Sen. Pat Roberts (R-Kan.), chairman of the Senate panel, said the assessments of the CIA especially, but other intelligence agencies worldwide as well, were “unreasonable and largely unsupported by the available intelligence.”

The committee’s ranking Democrat, Sen. John D. (Jay) Rockefeller (W.Va.), said the intelligence failures “will affect our national security for generations to come.” His bottom line: “Our nation is more vulnerable today than ever before.”

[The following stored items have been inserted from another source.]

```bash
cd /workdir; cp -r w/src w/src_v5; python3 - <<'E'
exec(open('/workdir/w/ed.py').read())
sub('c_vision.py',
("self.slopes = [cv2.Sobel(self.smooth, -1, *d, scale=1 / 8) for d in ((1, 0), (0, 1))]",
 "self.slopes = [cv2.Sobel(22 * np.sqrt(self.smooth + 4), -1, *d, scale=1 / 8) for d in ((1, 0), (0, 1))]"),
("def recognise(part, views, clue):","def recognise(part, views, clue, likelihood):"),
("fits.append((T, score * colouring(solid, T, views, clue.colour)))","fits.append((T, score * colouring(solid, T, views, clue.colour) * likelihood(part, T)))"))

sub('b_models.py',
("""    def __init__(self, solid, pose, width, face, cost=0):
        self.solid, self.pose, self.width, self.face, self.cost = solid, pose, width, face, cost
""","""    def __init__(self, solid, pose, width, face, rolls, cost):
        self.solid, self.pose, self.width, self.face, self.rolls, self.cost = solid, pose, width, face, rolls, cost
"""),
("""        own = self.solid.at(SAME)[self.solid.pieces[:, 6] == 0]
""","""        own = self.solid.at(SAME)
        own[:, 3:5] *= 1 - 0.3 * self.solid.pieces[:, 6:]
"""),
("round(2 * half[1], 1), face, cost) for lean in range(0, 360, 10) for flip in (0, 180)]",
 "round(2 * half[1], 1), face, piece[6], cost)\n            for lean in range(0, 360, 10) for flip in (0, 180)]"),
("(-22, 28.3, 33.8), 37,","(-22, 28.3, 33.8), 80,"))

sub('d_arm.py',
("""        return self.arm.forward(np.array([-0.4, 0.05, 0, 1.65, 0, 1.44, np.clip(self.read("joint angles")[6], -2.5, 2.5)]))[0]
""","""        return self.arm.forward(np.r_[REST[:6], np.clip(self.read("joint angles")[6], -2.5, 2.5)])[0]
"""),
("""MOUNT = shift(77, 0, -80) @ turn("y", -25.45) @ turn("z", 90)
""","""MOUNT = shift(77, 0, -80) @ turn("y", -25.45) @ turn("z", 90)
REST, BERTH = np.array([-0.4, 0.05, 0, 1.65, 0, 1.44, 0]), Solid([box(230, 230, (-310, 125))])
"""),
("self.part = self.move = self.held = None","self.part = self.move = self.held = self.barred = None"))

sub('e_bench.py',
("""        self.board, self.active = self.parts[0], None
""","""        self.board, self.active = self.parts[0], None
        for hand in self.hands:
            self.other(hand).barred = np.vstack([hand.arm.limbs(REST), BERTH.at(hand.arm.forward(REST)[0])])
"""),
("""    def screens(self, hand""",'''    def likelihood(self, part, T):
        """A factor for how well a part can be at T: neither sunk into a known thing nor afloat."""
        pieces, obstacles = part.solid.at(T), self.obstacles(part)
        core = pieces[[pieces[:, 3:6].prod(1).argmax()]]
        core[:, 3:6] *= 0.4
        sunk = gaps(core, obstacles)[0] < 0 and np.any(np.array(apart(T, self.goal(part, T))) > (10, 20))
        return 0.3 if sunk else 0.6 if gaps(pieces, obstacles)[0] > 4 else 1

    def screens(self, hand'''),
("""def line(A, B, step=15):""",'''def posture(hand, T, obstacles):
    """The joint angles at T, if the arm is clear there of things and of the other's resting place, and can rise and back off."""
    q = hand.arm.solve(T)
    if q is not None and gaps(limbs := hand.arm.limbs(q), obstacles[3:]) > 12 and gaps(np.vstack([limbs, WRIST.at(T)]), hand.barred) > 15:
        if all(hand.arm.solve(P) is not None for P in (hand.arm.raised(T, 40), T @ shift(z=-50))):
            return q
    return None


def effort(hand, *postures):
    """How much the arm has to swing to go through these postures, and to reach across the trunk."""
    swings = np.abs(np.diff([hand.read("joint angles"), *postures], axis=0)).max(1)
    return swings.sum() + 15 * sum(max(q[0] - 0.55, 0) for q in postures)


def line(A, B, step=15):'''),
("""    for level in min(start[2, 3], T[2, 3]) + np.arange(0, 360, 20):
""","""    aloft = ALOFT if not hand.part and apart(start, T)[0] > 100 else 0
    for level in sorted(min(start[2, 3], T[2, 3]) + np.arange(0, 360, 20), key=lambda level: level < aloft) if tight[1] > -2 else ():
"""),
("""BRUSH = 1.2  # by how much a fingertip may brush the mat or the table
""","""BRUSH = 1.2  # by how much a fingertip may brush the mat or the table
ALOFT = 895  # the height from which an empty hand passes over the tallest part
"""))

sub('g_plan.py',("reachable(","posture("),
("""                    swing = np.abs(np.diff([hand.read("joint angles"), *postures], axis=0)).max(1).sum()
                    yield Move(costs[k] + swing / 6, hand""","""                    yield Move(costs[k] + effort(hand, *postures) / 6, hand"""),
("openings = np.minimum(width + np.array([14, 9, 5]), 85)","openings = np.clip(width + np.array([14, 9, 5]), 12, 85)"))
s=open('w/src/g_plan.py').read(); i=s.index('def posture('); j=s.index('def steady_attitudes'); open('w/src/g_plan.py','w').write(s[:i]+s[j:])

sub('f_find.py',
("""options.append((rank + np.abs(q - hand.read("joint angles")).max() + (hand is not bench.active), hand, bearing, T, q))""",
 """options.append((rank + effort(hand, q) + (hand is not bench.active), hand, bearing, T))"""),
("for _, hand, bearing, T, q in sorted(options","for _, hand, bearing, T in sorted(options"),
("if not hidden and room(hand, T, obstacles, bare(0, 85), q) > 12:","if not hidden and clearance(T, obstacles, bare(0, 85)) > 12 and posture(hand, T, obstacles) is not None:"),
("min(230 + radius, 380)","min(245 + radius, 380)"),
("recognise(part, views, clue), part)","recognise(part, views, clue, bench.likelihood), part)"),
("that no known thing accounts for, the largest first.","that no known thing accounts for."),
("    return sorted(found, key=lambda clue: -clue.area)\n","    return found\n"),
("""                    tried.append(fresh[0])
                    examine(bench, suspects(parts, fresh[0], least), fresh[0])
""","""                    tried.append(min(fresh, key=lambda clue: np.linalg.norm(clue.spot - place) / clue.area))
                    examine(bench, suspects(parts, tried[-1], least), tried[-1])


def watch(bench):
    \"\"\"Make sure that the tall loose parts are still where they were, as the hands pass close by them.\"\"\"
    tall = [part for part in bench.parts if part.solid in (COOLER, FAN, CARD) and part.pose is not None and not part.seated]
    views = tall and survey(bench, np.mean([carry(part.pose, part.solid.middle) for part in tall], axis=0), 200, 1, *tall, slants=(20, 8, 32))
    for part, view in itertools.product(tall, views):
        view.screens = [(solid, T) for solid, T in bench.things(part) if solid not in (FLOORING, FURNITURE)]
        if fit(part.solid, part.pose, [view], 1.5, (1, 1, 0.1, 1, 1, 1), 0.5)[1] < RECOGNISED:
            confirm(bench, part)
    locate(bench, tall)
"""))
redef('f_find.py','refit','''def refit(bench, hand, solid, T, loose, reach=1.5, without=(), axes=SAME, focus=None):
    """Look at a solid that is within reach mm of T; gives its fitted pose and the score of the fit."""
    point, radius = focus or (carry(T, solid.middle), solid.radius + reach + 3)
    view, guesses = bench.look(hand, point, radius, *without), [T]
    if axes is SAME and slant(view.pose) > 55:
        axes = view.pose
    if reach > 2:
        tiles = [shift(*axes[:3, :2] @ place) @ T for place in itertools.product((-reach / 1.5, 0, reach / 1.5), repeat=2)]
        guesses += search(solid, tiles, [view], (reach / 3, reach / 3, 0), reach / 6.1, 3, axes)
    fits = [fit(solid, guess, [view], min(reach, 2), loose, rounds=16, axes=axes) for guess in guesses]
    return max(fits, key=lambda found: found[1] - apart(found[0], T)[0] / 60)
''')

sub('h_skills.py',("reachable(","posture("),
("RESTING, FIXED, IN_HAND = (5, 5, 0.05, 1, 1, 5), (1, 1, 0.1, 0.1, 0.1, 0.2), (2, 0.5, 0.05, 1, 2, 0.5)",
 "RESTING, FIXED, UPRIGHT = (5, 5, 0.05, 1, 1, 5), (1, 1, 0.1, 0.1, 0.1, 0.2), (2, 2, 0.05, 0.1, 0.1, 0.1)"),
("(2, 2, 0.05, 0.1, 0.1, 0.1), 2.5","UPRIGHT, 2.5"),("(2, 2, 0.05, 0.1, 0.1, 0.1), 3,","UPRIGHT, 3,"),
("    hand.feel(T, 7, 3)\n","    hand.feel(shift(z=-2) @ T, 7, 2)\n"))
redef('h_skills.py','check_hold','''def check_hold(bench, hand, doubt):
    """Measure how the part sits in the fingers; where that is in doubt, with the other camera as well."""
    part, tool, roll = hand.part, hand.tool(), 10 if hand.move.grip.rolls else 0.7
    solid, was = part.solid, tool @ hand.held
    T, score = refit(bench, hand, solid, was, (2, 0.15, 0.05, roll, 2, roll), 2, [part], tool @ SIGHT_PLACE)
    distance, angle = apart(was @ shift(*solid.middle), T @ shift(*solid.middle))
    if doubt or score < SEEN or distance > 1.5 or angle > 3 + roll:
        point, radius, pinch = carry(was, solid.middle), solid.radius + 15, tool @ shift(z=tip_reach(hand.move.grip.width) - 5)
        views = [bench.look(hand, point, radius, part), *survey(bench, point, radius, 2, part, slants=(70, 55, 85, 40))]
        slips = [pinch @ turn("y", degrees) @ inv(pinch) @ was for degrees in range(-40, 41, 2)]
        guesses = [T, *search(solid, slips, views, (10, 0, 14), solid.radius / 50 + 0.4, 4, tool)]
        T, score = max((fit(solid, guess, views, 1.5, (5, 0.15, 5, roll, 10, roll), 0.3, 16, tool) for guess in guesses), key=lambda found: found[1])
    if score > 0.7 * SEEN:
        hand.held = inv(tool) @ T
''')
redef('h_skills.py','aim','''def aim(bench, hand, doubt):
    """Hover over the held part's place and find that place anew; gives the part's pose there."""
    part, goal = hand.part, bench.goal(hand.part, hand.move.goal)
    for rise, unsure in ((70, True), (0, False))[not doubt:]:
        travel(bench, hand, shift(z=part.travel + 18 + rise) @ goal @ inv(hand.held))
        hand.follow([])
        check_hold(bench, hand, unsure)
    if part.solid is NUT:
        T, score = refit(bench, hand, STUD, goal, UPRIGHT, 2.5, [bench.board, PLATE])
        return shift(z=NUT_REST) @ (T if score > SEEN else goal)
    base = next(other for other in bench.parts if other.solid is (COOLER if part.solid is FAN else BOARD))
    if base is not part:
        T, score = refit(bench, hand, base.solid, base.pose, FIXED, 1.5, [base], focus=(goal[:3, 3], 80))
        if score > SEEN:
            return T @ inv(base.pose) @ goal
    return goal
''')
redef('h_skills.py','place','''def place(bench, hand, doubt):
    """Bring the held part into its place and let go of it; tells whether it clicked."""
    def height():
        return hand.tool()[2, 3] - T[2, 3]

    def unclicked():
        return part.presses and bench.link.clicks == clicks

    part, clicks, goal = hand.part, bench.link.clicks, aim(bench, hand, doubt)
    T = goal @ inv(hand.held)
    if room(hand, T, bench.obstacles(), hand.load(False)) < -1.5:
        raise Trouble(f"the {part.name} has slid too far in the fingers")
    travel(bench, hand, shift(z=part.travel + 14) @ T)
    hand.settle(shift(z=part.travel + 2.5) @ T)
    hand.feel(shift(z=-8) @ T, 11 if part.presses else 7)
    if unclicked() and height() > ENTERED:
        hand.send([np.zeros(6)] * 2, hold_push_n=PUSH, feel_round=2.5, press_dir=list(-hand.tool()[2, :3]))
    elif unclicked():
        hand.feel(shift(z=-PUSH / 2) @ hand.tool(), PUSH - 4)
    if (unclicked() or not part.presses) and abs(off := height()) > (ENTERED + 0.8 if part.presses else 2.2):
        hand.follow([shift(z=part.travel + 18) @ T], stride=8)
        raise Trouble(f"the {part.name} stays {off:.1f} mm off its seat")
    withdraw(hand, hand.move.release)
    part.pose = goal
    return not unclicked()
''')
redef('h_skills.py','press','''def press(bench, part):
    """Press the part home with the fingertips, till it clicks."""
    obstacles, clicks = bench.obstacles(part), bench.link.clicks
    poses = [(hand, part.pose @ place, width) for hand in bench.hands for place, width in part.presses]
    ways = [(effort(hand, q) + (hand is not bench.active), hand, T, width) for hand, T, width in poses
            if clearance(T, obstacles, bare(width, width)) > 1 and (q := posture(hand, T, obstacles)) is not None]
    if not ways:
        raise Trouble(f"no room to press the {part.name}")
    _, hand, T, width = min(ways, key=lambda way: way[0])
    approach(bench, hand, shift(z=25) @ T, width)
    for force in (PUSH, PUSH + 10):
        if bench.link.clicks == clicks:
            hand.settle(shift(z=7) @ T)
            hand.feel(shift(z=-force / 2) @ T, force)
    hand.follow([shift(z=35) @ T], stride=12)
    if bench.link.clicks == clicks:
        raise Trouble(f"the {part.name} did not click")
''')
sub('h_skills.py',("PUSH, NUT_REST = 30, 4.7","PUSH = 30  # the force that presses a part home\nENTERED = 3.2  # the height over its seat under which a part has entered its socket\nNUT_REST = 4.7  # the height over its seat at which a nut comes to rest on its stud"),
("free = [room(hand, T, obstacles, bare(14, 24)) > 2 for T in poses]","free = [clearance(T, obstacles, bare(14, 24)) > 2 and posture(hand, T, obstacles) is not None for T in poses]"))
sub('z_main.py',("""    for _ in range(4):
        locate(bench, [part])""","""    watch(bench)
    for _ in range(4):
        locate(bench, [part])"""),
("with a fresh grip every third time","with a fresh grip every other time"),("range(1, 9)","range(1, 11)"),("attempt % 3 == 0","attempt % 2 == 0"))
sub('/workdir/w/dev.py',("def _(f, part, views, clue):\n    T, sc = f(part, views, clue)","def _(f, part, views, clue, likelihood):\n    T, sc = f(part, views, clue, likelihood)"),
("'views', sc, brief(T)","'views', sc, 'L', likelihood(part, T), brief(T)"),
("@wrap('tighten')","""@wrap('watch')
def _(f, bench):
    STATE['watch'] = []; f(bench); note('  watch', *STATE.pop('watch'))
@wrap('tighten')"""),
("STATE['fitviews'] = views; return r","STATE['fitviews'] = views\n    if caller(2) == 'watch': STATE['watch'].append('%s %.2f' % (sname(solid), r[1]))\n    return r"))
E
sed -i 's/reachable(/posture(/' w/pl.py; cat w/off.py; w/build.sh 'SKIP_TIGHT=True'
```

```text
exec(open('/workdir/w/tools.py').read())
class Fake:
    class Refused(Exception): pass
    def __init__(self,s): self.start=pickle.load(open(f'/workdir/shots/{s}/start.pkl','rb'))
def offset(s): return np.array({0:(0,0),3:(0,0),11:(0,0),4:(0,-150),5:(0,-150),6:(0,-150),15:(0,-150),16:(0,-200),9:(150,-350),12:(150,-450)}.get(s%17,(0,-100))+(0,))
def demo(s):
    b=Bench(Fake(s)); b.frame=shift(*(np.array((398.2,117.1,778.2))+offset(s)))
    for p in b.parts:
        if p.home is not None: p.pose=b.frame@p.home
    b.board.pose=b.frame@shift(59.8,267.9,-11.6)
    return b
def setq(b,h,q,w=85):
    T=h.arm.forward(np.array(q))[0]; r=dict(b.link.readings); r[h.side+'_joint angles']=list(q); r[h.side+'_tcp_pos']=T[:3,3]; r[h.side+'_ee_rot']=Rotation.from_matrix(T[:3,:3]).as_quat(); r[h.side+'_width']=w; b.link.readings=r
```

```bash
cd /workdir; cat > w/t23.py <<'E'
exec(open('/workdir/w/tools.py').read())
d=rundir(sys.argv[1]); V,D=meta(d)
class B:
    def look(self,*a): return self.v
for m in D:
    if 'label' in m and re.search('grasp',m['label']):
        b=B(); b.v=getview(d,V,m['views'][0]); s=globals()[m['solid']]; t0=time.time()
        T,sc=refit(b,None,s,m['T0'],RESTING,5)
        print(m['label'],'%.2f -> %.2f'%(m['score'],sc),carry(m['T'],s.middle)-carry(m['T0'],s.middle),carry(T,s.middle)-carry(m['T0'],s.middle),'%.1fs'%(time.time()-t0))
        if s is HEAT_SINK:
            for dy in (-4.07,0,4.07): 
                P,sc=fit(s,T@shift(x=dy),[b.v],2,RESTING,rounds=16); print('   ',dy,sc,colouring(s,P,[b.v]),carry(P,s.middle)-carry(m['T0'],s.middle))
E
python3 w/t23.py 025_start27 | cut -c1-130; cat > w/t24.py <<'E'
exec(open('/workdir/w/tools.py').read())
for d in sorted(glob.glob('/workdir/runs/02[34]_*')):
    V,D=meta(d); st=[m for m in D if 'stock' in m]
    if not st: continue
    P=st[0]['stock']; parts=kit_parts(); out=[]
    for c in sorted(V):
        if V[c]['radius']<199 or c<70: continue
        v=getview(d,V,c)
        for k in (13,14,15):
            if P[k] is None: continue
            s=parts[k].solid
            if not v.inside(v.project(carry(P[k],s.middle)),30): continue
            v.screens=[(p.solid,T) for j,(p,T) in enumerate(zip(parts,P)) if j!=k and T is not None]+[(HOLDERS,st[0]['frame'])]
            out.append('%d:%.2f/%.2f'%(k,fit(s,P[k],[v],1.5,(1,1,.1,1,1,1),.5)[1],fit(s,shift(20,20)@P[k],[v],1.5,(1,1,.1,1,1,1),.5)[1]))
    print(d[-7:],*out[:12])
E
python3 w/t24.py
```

Sen. Pat Roberts (R-Kan.) Sen. John D. Rockefeller

The report repeatedly attacks departing CIA Director George J. Tenet for slanting advice to top Bush officials and for discarding contrary analyses from other U.S. intelligence agencies in the Departments of State and Defense. As a result, the report concludes: “This ‘group think’ dynamic led intelligence community analysts, collectors, and managers to both interpret ambiguous evidence as conclusively indicative of a WMD program as well as ignore or minimize evidence that Iraq did not have active and expanding weapons of mass destruction programs.”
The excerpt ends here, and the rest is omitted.